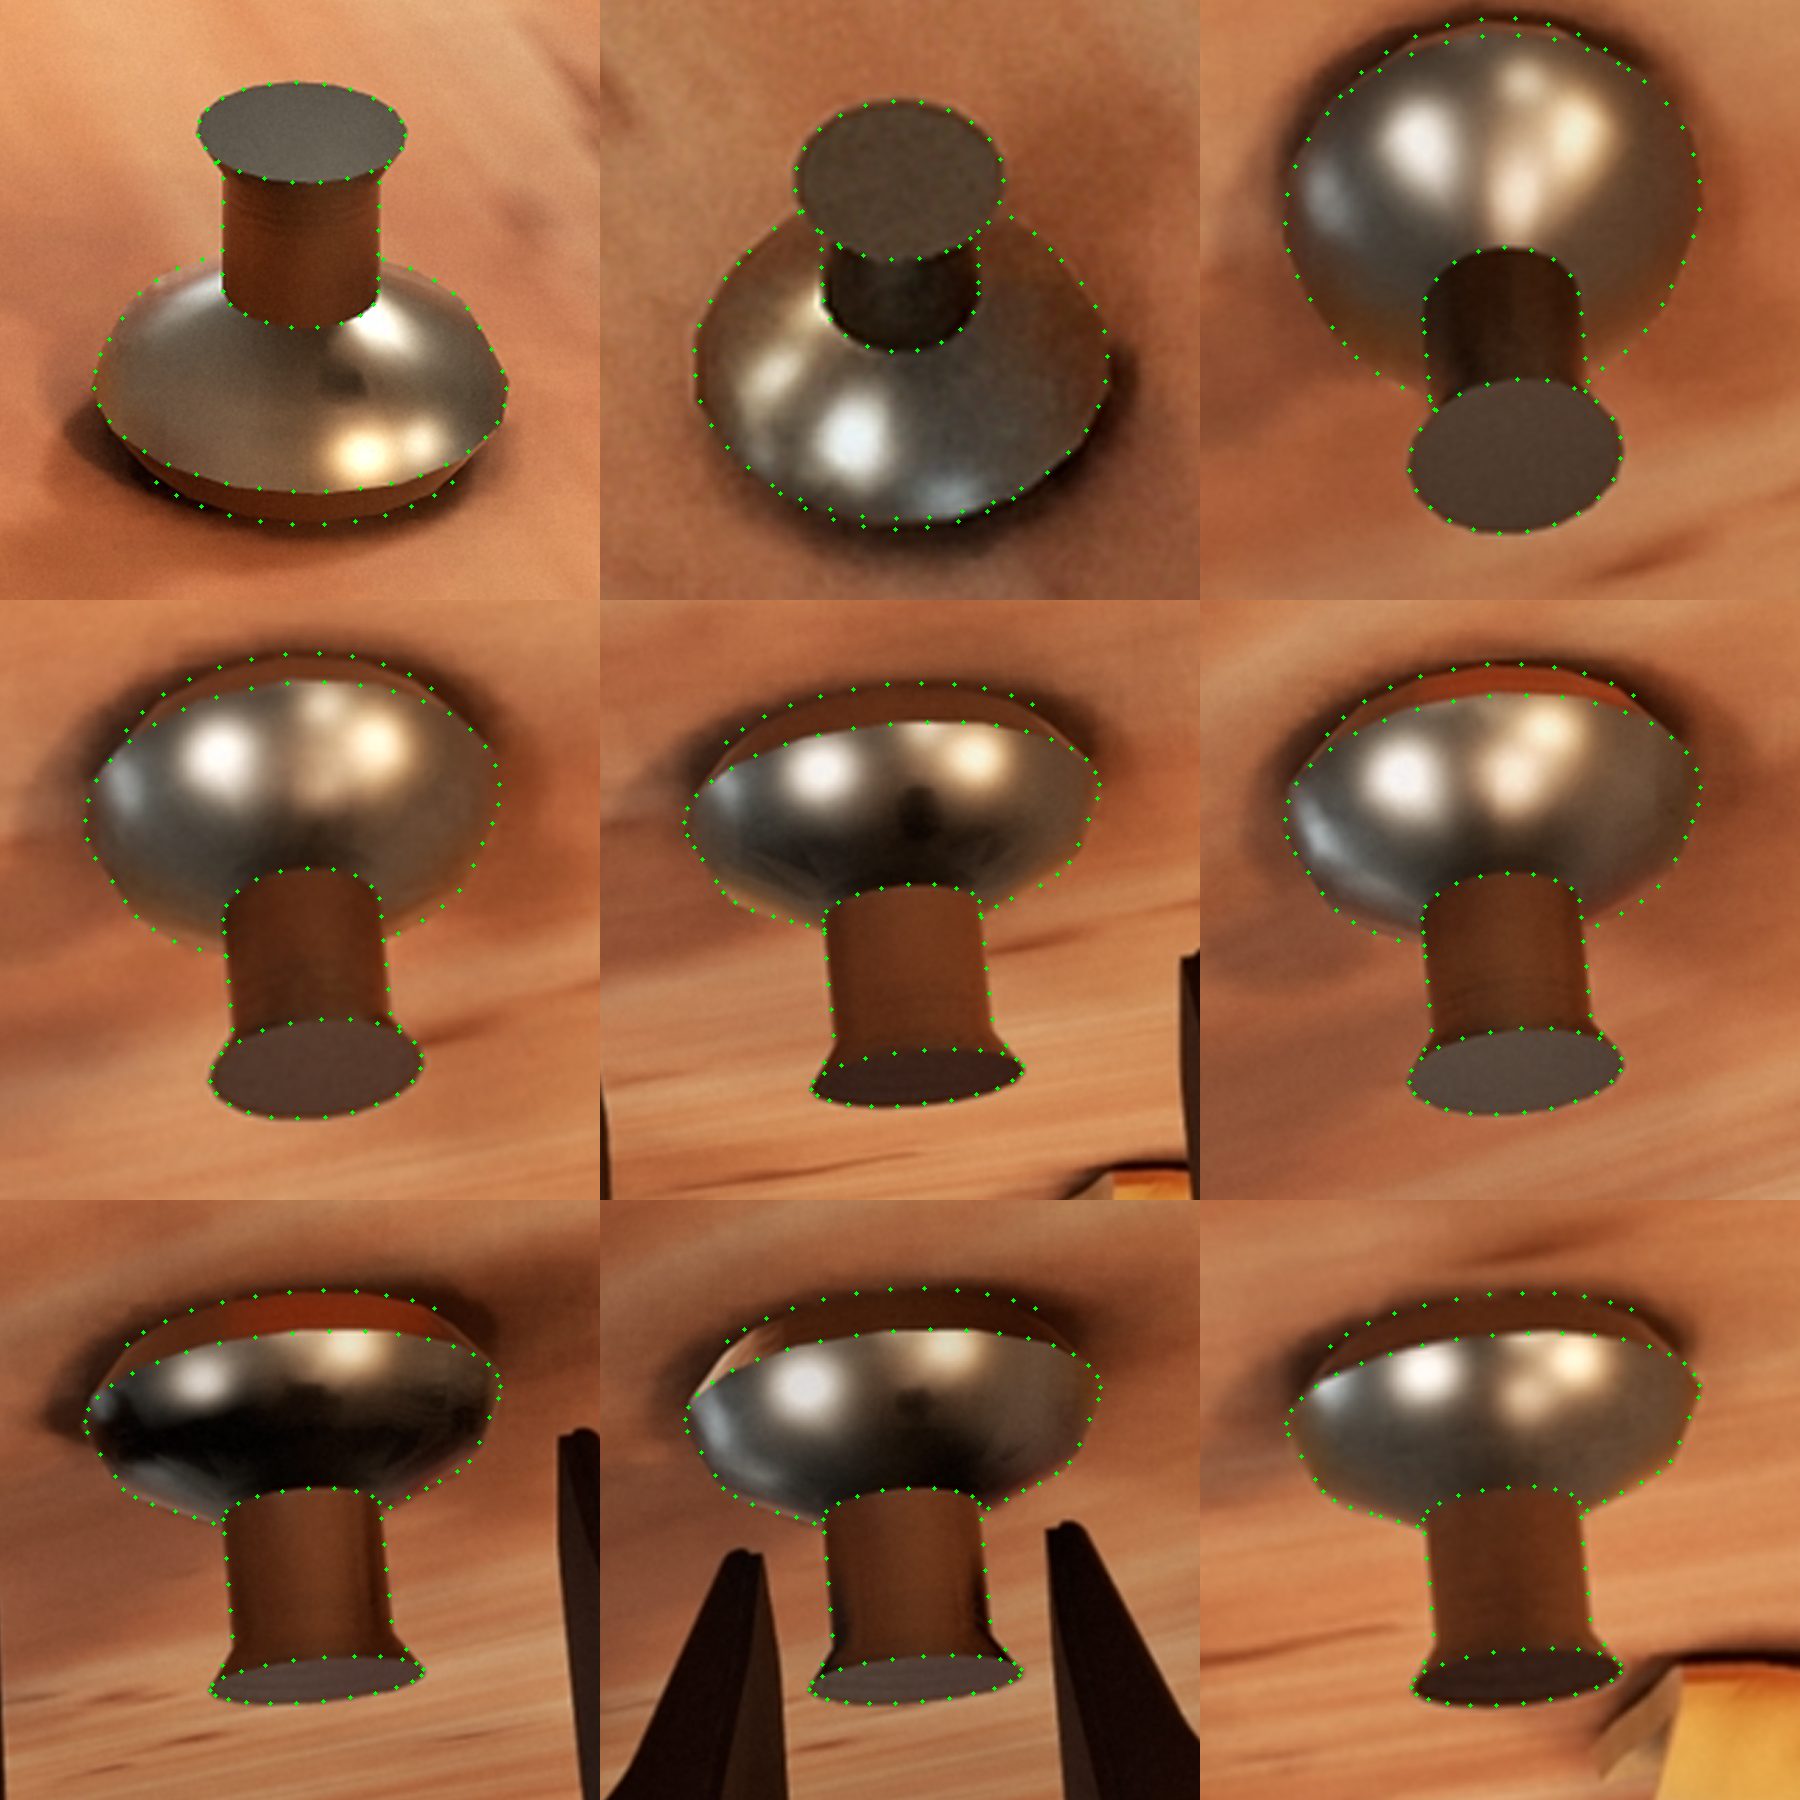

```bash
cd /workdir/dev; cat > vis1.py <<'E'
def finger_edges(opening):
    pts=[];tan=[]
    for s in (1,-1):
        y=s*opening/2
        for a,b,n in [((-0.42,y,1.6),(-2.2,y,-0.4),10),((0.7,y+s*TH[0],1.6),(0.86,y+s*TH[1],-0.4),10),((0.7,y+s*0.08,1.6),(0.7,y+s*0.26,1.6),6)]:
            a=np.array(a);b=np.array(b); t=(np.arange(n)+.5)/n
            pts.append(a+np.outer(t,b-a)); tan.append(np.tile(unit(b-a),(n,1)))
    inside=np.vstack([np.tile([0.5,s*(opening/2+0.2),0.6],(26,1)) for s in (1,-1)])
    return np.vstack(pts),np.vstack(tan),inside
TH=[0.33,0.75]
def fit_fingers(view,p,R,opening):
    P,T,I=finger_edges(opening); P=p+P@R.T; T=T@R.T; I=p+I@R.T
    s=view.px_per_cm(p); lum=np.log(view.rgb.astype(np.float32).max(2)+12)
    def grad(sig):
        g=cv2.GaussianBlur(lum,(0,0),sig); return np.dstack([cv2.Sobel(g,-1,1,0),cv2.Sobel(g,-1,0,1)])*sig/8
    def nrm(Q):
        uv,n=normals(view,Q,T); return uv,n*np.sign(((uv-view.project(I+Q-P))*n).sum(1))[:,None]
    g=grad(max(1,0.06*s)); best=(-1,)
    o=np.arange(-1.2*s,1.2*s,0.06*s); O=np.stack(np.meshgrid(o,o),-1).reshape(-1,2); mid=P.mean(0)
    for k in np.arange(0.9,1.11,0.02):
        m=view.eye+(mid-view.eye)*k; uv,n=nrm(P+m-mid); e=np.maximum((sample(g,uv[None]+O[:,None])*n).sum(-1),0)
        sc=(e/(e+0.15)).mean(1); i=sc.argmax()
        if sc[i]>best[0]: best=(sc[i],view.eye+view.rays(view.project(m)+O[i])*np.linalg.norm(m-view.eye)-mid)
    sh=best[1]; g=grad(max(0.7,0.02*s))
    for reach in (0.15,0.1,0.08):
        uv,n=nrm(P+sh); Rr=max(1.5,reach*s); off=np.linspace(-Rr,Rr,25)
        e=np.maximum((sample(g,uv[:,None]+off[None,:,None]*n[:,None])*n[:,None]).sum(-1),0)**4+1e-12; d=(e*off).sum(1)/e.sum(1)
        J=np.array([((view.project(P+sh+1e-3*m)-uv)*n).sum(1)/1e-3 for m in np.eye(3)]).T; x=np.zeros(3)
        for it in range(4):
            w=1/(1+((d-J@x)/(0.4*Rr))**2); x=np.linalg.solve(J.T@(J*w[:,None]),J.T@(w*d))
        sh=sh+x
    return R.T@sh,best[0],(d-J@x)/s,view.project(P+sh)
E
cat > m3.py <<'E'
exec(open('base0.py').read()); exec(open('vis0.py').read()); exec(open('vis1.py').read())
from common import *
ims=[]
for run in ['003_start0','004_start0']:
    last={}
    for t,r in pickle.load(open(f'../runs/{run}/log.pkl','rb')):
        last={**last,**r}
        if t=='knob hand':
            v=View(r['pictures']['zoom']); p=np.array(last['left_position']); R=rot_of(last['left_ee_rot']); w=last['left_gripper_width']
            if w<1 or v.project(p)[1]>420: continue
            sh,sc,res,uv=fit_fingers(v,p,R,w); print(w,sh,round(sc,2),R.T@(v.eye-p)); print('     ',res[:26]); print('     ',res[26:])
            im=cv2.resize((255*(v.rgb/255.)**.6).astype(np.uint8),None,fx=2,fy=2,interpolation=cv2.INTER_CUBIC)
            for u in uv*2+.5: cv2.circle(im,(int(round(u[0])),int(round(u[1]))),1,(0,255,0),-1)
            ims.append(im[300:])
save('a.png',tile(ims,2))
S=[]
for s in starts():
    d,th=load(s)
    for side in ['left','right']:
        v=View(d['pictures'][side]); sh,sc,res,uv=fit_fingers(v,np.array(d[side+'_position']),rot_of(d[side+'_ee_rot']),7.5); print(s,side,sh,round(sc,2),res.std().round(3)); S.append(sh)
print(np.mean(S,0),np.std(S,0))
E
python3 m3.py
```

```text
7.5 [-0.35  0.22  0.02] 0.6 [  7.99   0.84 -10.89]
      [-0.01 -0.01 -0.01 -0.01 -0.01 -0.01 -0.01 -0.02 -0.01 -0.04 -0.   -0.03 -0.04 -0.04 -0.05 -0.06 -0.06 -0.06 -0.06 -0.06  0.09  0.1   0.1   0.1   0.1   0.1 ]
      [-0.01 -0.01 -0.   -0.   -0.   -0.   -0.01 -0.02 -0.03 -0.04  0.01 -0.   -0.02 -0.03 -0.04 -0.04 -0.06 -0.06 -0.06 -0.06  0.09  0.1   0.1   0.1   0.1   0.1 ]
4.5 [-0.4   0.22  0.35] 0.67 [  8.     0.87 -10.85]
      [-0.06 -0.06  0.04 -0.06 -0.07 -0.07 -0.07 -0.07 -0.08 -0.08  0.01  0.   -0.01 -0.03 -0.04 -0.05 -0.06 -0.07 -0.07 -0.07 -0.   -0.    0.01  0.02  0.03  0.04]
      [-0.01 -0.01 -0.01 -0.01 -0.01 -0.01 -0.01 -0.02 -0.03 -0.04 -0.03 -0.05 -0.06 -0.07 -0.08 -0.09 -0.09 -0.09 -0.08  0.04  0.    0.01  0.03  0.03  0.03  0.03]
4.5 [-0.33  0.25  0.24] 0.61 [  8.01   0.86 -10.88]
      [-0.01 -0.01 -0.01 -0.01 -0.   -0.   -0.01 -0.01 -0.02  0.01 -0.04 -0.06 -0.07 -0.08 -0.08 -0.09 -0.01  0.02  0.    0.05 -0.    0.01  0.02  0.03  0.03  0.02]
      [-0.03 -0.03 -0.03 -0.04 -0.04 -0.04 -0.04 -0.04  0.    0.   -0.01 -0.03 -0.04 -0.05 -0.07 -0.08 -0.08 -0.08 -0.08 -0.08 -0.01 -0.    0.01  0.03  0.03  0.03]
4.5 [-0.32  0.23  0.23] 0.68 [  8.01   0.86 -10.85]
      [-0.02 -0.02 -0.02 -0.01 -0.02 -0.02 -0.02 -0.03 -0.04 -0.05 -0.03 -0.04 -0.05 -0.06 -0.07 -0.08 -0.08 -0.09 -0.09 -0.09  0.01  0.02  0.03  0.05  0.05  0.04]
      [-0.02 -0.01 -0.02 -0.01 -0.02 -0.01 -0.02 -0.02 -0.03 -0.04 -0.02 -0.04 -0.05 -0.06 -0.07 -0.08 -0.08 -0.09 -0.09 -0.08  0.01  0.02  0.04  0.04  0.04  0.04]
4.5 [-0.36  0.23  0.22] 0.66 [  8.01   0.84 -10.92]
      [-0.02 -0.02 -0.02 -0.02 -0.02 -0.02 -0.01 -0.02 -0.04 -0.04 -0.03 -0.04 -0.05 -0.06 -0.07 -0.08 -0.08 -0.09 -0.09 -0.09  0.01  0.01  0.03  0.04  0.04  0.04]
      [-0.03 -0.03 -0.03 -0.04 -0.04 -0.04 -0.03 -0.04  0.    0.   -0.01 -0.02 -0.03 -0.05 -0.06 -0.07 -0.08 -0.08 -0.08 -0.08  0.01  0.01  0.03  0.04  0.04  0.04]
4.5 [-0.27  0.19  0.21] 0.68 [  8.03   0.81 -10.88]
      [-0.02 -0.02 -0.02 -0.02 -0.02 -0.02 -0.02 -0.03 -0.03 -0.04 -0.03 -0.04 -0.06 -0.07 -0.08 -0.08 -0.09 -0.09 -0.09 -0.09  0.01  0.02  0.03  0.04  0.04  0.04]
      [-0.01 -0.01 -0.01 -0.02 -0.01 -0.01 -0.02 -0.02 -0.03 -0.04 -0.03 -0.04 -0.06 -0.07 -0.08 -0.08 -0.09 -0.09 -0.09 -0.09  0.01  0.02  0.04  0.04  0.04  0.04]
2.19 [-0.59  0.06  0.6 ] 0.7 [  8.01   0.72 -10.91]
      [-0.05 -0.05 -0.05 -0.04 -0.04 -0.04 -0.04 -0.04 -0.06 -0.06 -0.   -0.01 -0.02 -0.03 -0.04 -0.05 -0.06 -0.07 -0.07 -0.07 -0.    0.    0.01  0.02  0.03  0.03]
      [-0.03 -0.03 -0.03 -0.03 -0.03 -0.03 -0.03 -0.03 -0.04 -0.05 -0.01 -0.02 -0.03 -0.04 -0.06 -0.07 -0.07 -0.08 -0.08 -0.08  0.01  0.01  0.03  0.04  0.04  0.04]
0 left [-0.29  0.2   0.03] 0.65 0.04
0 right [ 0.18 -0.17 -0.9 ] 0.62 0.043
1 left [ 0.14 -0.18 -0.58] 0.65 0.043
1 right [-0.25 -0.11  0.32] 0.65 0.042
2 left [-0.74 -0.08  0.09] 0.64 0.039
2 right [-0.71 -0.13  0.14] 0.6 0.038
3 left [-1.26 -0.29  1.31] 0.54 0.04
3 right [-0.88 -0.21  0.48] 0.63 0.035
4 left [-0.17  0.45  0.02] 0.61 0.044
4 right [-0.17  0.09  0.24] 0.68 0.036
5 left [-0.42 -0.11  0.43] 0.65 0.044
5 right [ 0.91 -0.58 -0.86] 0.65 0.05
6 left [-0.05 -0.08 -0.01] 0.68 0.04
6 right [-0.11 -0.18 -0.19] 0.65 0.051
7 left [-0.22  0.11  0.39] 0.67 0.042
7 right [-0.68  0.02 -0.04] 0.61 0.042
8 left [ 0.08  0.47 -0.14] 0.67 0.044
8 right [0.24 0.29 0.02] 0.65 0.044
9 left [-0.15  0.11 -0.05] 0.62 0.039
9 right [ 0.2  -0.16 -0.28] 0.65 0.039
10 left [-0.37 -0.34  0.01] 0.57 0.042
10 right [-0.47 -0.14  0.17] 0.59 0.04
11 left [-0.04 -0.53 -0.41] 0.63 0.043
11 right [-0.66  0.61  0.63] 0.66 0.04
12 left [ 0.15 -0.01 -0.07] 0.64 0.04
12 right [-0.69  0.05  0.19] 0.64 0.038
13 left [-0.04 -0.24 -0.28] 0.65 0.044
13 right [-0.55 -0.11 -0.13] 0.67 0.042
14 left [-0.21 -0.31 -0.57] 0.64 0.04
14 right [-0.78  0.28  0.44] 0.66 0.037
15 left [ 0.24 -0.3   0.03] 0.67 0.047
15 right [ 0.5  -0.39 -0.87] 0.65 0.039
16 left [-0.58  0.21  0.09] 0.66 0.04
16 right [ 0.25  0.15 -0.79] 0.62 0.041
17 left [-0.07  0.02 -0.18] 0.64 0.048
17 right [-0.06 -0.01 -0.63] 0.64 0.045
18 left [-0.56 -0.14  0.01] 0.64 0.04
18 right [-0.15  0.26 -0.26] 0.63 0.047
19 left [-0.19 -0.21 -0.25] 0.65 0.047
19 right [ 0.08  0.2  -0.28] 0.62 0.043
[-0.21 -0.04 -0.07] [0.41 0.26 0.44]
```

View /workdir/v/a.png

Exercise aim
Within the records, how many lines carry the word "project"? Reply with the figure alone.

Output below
5